CBT will teach you the fundamental principle : how you think and behave influences how you feel. So what you choose to spend time thinking about matters. Whether you're aware of it or not, when you have negative thoughts and feelings going round your head you are choosing to spend time on those thoughts and feelings rather than choosing to let them go.

There can be many reasons for this.
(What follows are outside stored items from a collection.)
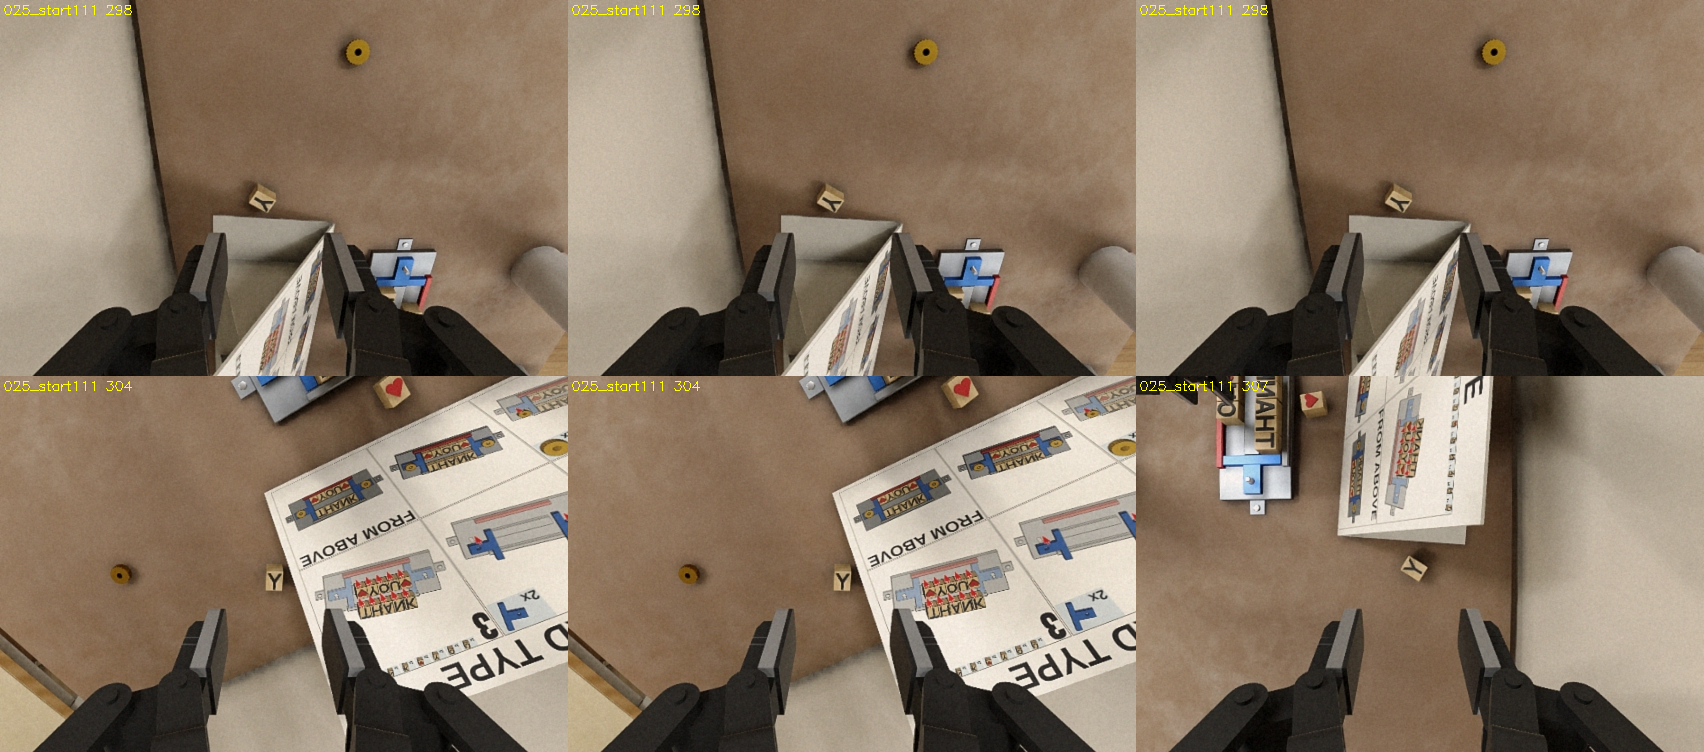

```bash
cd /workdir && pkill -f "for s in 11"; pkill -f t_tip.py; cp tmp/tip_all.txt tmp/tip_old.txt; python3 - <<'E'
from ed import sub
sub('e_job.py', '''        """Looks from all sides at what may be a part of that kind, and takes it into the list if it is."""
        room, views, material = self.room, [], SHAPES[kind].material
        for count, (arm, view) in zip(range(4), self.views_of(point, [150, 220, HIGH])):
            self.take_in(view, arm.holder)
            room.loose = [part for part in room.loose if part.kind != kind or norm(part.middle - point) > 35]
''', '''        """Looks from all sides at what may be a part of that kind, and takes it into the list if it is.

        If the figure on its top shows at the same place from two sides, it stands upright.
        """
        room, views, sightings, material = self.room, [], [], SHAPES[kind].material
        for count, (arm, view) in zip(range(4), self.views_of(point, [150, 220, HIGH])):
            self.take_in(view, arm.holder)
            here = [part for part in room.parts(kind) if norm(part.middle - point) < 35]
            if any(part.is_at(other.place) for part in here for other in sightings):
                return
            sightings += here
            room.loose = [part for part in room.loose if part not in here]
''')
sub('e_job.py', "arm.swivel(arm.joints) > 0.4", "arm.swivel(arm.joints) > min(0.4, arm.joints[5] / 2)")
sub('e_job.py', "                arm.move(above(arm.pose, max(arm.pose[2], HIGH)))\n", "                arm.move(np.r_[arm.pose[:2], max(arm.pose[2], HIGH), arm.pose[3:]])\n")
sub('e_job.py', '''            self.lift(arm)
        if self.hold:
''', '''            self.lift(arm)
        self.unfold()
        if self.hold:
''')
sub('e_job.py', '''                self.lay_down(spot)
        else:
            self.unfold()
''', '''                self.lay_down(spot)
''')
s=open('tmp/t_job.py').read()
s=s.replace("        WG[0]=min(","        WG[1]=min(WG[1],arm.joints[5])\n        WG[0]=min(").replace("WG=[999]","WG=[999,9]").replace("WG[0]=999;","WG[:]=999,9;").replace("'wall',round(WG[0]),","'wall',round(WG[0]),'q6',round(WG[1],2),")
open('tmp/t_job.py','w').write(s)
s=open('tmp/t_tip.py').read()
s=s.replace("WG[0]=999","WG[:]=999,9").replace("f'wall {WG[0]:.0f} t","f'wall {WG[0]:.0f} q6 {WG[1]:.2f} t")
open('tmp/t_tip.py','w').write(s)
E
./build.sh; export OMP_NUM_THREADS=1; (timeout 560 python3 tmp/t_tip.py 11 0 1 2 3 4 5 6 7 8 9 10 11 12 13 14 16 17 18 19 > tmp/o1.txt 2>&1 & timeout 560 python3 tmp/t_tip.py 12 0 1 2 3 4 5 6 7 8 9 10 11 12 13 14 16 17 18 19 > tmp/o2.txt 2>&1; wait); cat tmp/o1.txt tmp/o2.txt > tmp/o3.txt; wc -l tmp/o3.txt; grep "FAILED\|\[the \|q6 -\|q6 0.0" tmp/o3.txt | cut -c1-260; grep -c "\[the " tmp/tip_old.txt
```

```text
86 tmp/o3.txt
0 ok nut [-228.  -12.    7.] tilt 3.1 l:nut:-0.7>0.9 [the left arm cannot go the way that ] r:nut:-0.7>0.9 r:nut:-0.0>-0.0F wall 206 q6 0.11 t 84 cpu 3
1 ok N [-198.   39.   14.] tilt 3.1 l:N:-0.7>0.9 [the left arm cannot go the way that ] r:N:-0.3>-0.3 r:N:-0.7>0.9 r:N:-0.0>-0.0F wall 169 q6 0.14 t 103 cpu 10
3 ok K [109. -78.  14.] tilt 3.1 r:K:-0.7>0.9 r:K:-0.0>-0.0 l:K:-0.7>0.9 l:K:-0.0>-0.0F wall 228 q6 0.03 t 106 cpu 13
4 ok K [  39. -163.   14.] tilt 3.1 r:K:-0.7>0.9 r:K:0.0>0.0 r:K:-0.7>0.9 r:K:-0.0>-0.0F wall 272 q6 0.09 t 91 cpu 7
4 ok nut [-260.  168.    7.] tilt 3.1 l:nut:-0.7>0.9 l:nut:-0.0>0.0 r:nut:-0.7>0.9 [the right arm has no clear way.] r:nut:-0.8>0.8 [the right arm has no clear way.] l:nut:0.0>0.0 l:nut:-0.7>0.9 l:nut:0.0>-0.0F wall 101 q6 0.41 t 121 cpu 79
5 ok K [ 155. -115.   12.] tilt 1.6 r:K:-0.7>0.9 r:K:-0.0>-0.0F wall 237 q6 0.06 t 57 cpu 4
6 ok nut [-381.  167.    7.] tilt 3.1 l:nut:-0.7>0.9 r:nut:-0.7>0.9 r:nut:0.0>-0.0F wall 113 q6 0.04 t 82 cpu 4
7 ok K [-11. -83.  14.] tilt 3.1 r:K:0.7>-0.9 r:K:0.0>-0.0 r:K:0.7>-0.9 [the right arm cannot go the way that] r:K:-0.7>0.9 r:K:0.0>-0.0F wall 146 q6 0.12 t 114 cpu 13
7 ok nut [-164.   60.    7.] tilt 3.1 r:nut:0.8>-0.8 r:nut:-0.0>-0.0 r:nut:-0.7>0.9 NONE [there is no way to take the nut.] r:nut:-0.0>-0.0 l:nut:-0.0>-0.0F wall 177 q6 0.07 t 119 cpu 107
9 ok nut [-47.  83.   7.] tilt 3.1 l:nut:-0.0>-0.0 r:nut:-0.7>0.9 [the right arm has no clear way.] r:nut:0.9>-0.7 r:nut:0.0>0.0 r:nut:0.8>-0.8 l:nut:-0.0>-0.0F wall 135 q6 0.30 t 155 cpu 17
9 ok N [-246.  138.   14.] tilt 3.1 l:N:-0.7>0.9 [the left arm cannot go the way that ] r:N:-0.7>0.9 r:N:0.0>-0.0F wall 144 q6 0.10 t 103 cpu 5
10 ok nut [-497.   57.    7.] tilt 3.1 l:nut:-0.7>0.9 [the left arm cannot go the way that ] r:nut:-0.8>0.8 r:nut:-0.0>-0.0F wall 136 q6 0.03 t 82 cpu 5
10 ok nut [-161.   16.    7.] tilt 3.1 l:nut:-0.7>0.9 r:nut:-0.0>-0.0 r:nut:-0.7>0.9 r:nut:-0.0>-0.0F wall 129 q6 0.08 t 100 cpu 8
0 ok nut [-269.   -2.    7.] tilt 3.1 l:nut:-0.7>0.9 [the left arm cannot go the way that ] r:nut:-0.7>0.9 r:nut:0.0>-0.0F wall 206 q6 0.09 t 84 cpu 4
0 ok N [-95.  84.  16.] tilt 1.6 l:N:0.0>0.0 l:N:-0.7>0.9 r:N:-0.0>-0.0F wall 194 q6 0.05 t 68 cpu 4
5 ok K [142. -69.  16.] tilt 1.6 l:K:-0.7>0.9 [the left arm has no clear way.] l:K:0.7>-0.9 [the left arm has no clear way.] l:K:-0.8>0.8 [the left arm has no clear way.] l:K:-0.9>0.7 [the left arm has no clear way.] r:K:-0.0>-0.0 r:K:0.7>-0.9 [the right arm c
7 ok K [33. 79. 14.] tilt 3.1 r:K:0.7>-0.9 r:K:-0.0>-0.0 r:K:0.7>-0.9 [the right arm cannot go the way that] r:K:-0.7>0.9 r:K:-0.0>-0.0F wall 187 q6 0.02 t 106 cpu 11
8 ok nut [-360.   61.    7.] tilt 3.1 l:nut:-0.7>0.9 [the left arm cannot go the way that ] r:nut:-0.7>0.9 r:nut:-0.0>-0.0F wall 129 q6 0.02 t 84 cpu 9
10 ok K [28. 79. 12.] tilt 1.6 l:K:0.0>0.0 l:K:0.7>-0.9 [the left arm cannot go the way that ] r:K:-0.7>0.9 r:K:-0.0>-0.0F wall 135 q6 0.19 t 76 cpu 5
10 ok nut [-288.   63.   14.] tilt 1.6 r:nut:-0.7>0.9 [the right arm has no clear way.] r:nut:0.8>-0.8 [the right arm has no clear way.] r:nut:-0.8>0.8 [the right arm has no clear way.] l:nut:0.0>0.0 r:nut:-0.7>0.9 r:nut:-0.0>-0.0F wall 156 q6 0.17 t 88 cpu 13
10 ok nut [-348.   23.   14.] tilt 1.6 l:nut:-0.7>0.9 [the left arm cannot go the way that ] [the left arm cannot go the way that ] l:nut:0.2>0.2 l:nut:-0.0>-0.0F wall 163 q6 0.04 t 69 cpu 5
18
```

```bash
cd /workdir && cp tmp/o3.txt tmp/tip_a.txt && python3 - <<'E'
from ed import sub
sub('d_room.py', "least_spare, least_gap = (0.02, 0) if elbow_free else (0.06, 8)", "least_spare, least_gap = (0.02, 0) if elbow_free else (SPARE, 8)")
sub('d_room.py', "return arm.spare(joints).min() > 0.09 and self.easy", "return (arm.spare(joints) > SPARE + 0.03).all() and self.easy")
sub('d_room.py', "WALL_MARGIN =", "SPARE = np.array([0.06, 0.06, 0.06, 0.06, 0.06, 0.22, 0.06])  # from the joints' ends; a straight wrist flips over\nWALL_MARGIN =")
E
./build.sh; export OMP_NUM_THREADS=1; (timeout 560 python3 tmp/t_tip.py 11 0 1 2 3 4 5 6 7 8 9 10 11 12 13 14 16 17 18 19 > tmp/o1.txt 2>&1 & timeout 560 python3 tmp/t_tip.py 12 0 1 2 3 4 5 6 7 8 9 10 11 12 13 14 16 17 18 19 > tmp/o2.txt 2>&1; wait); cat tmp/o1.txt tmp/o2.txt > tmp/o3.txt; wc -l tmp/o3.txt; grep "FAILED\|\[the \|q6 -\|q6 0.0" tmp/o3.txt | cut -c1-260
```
The commonest are:

- believing negative feelings are the price you pay for the perceived greater good of fixing the problem in your thoughts, so you persist in trying to fix the problem. (Failure to recognise that letting go of the problem IS the fix for both problem and feelings.) 

- believing you don't deserve to feel happy unless you sort the problem that is making you bad, so you keep trying to fix the problem by thinking things through (ruminating.)

- believing you have no control over feelings/emotions so you accept their presence and wait passively for them to change by themselves (they won't!) Negative feelings won't change unless you change your negative behaviours (includes behaviours such as choosing to spend time trying to fix the problem in your thoughts.)

Letting go of negative feelings is about becoming aware that your thoughts are making you feel bad and choosing to redirect your attention elsewhere. You can either move your attention to something neutral or actively introduce activities you know make you happy.

It's about being mindful (observing the moment without judgement.) Negative feelings arise out of making judgments (this is bad, that is good.) If you pass judgement on your feelings (stress is bad, sadness is bad) it creates a downward spiral where you feel bad  just because you were already feeling bad.

Learn not to judge yourself, your circumstances, or your feelings. Positive isn't 'good', negative isn't 'bad', they just are. Once negative and positive feelings are perceived as being equally ok (simply where you're at in that moment rather than having any importance) then paradoxically the 'bad' feeling lifts and you start to feel 'good'. 

That's probably not a very clear explanation, sorry. Maybe someone else can word it better!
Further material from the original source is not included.